There are pluses and minuses to blocking all unknown or low ranking bots.
Some bots can become abusive and can crawl your site too frequently affecting your server performance. There are also bots that want to scrape your website's content without your consent and not provide you any credit or links. You also have bots that are trying to find exploits in your server's security, and with enough crawls they may be able to find one depending on your setup.
On the other hand, good bots may crawl your content, publish portions of it on the web while linking back to your site. These potential links naturally can help your SEO greatly.
While it's primarily important to look out for the well-being of your own site while deciding which bots to allow and which to ban, it's worth noting that allowing unknown and new bots to crawl your website is in the internet's general best interest. This is because there are good bots out there trying to do new and exciting things, and when enough websites blacklist all bots except for the major ones like Google, it makes new bots and search engine competitors unable to enter the market as they simply can't crawl enough websites.
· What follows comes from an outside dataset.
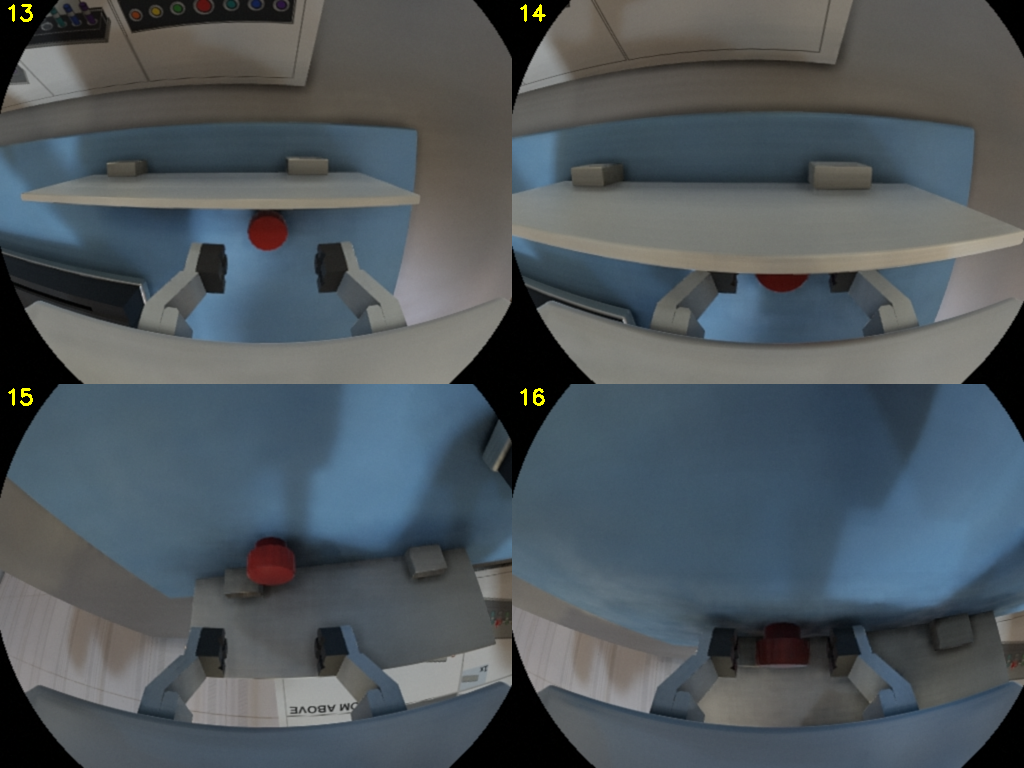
A generally wise practice is to throttle smaller bots from crawling too many pages too quickly. This will prevent bad bots from trying to break your site while allowing good bots to do their thing. You can throttle bots by setting a "Crawl-delay" in your robots.txt which specifies how many seconds a bot has to wait before loading another page. If you find that bots aren't obeying the crawl-delay when viewing IP addresses in your server logs, you can simply ban the IP address. If a bot isn't obeying a robots.txt crawl-delay specifications, it is considered to be a "bad bot".